WIN Gallery: There are works that impose themselves gradually and others that create an immediate connection. How did your encounter with this work unfold, before the acquisition?
DG: It was the last work in the guided tour at the time of the visit. It fit perfectly within the budget line, but also within what I was looking for. It was the work that conveyed that something necessary for an immediate attraction, and I did not hesitate any longer.
WIN Gallery: From your perspective as a physiotherapist, do you feel that the work dialogues, in a way, with ideas such as inner rhythm, breathing, or bodily balance?
DG: It makes you breathe calmly. The landscape illustrated through the window and that evening green, but also the melancholic nuance, make you breathe deeply and calmly.
WIN Gallery: After a work enters a personal space, the relationship with it transforms. Where is the work today, and how does it integrate into your day-to-day life?
DG: The work has remained in view, leaning against the wall in front of the sofa in the living room, where I spend most of my relaxation time at home. It is in a position where it now seems that I am about to find it a place of its own, but until then I want to look at it some more.

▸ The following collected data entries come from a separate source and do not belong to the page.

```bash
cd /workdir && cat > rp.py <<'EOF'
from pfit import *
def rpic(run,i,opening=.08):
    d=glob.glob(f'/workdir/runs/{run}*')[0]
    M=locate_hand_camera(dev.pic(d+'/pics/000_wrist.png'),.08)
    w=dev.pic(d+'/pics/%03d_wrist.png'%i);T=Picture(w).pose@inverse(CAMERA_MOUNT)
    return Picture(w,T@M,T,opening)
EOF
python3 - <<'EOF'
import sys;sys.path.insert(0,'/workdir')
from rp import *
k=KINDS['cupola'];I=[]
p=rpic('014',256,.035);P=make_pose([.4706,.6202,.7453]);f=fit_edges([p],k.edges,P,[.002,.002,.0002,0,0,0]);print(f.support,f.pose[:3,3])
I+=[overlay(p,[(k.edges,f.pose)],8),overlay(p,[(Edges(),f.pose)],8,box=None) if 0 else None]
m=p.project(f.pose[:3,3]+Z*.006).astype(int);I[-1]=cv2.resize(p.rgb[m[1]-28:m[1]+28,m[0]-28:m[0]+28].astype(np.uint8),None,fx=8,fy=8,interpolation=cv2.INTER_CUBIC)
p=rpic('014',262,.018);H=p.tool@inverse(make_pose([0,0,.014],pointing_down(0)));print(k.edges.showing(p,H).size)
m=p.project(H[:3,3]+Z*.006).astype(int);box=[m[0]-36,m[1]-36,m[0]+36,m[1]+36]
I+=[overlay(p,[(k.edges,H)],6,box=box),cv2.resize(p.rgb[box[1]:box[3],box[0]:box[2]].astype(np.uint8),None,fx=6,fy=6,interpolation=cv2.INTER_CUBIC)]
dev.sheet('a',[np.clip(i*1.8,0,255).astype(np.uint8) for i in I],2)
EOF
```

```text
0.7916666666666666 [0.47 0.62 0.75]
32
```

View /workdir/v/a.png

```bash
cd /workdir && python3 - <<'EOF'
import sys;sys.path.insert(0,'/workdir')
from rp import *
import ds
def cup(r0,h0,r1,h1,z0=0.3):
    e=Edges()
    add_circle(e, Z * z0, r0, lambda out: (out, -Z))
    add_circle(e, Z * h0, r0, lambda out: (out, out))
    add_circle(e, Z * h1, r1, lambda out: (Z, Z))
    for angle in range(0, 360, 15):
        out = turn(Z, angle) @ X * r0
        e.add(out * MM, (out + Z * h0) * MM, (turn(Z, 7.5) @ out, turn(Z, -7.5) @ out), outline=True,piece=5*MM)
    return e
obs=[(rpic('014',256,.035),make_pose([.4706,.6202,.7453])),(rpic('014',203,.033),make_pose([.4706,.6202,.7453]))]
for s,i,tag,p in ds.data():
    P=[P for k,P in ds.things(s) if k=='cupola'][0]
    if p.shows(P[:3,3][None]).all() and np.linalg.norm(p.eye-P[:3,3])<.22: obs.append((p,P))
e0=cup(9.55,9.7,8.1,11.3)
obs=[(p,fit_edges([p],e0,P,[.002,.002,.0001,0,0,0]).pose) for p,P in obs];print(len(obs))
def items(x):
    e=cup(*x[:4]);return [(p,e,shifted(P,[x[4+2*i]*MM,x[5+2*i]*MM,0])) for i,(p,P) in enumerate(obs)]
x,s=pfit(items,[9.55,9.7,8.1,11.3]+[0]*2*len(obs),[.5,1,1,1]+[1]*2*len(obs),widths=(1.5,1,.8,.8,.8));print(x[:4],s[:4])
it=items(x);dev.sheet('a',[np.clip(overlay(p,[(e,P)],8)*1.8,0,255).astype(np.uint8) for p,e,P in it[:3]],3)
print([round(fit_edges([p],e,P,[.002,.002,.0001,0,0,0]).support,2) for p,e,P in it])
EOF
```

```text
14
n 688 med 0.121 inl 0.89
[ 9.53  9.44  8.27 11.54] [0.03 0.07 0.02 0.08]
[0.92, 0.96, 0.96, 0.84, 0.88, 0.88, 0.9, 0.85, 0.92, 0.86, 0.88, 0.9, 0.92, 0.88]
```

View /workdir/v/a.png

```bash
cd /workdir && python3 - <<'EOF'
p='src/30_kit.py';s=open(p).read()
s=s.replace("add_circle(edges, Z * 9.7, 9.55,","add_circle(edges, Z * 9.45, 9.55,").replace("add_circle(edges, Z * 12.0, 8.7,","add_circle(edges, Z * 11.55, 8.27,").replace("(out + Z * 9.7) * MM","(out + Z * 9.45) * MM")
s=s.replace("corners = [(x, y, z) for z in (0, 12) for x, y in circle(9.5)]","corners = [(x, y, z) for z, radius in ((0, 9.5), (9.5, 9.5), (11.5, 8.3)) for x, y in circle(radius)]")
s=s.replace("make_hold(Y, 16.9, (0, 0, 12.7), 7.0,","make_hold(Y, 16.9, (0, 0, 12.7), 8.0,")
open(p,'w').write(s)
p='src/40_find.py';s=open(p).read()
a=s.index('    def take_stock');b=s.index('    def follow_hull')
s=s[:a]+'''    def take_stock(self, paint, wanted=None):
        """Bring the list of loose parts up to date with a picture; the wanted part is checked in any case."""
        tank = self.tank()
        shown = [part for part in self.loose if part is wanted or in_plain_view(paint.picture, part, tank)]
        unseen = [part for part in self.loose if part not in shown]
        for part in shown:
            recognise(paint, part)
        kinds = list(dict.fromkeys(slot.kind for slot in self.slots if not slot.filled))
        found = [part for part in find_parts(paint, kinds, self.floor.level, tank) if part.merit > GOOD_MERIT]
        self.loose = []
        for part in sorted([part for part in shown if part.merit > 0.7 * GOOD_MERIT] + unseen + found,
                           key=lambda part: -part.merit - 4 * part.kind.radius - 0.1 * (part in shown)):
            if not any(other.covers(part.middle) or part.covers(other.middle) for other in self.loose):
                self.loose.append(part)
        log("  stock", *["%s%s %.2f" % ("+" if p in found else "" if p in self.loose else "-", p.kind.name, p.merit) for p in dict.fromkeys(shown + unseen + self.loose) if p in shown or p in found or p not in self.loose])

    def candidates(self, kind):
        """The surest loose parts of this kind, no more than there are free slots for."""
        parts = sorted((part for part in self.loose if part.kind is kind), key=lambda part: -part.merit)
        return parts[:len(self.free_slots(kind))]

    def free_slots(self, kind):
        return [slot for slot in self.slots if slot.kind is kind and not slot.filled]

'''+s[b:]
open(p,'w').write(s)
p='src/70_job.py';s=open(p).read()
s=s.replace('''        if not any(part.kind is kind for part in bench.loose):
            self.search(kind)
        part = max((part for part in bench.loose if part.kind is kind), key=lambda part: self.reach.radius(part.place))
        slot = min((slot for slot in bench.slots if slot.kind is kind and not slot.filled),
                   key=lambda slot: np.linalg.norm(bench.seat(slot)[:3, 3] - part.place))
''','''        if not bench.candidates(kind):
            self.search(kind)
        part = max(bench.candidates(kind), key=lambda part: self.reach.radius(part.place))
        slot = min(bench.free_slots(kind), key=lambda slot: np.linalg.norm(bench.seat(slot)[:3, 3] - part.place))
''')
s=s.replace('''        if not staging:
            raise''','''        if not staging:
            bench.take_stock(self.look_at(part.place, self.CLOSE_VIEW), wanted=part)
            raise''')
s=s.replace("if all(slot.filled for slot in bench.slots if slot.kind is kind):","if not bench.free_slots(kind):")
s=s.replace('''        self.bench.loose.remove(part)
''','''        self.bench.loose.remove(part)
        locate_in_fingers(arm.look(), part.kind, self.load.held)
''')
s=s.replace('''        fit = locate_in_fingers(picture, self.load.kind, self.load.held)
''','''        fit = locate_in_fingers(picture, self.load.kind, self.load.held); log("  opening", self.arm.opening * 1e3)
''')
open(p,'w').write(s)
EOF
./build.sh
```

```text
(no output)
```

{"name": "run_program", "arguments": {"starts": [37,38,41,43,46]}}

WIN Gallery: In therapeutic practice, healing is never only physical. Do you believe that art can play a real role in processes of emotional self-regulation or recovery, even outside an explicit therapeutic framework?
DG: I believe that art itself represents a form of therapy. You look at it and it passes, or you gather yourself so that you can move forward.
WIN Gallery: The first acquisition is often a symbolic threshold. Did this experience change the way you view Romanian contemporary art and open your interest toward other names or directions?
DG: After the first acquisition, the desire to experience the same emotion grows, but in fact it always becomes something else. From contemporary art, I can say that I have noticed Felix Aftene, Sorin Ilfoneanu, Ștefan Câlția, and a few other artists who are currently in trend, but I always want to discover an emotion, a state that conveys something to me. This tells me about the artist that they work with passion and put their soul into their art, and here the size of the artist does not matter, but the state displayed on the canvas.
WIN Gallery: Over time, some works remain relevant, others fade. How would you define a work of art that “functions” in the long term for you?
DG: I believe that the work remains directly connected to the artist. I consider that it depends to the greatest extent on the artist’s professional path, or on how much they maintain or change their style.